Results in systematic reviews of anaesthesia interventions that are reported as statistically significant often contain risk of type I error greater than 5%

Article type
Authors
Imberger G1, Gluud C1, Boylan J2, Wetterslev J1
1Copenhagen Trial Unit, Centre for Clinical Intervention Research, Rigshospitalet, Copenhagen University Hospital, Denmark
2Department of Anaesthesia, St. Vincent’s University Hospital, Dublin, Ireland
Abstract
Background: The GRADE Working Group provides an approach to assessing the quality of a body of evidence that is increasingly being used, involving explicit consideration of all sources of uncertainty. One of these sources is imprecision, or random error. Many currently published meta-analyses are underpowered and likely to be updated in the future. When data are sparse and there are repeated updates, the risk of random error is increased. Trial sequential analysis (TSA) is one of several methodologies that estimates this increased risk in meta-analyses. With nominally statistically significant meta-analyses of anaesthesia interventions, we used TSA to estimate power and imprecision in the context of sparse data and repeated updates.

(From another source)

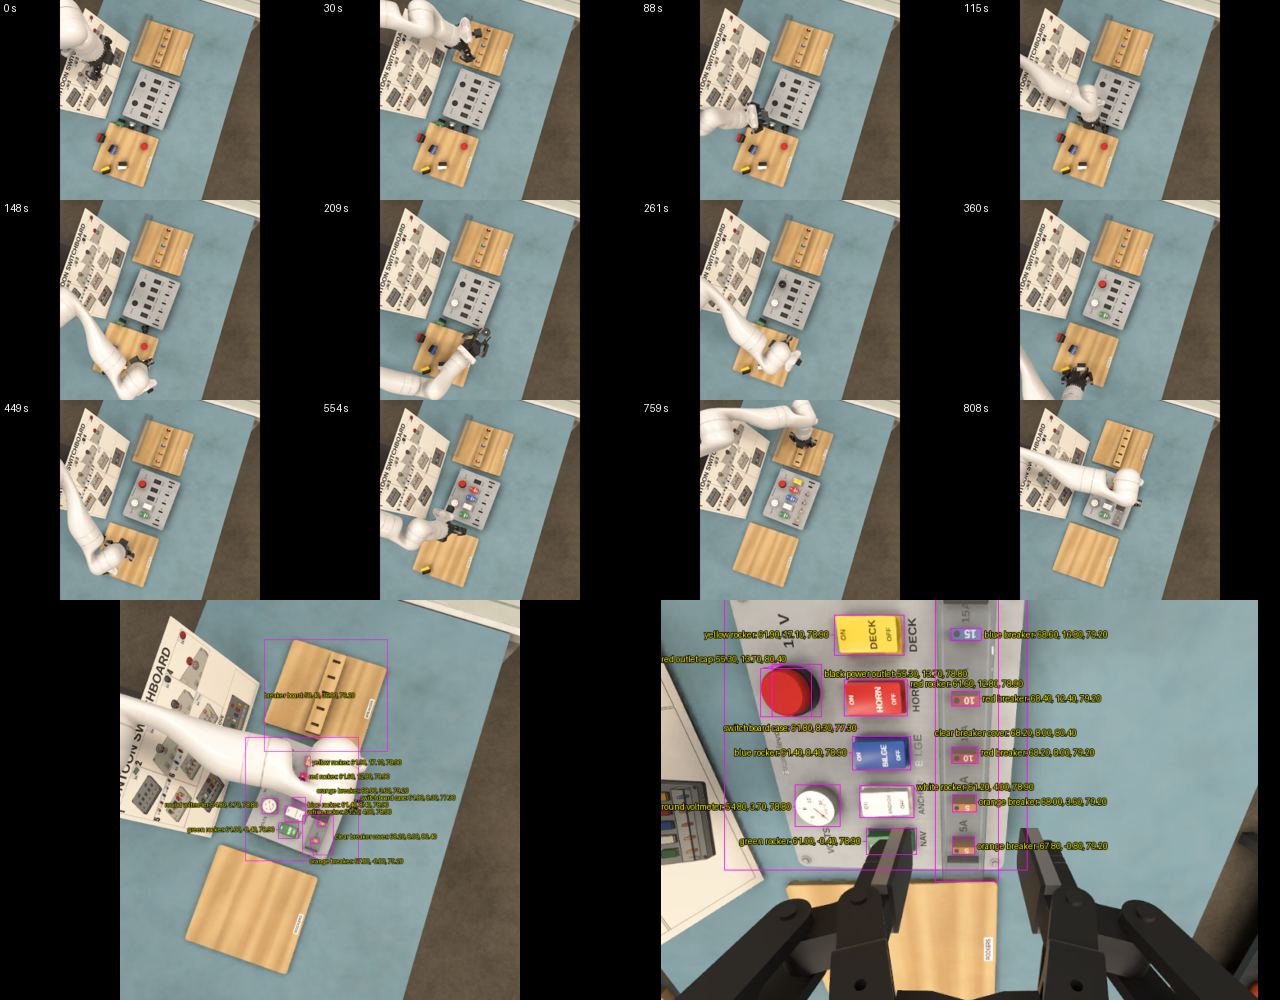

Methods: We searched for systematic reviews with meta-analyses that investigated anaesthesia interventions.We randomly selected 50 meta-analyses that reported a statistically significant dichotomous outcome in their abstract. We applied TSA to these meta-analyses, using two main TSA approaches: relative risk reduction (RRR) 20% and RRR corresponding to the border of the conventional 95% confidence interval (CI) closest to the null. We calculated the power achieved by each included meta-analysis, using each TSA approach, and we calculated the proportion that maintained statistical significance when allowing for sparse data and repeated updates.
Results: In our sample, the median number of trials included was eight (interquartile range (IQR) 5 to 14), the median number of participants was 964 (IQR 523 to 1736) and the median number of events was 202 (IQR 96 to 443). Using both of our main TSA approaches, only 12% (95% CI 5% to 25%) of the meta-analyses had power ≥ 80%, and only 32% (95% CI 20% to 47%) of the meta-analyses preserved the risk of type I below 5%.
Conclusion: The majority of nominally statistically significant meta-analyses of anesthesia interventions are underpowered, and a large proportion do not maintain their risk of type 1 error below 5% if TSA monitoring boundaries are applied. A consideration of the effect of sparse data and repeated updates is needed when assessing imprecision in anaesthesia meta-analyses.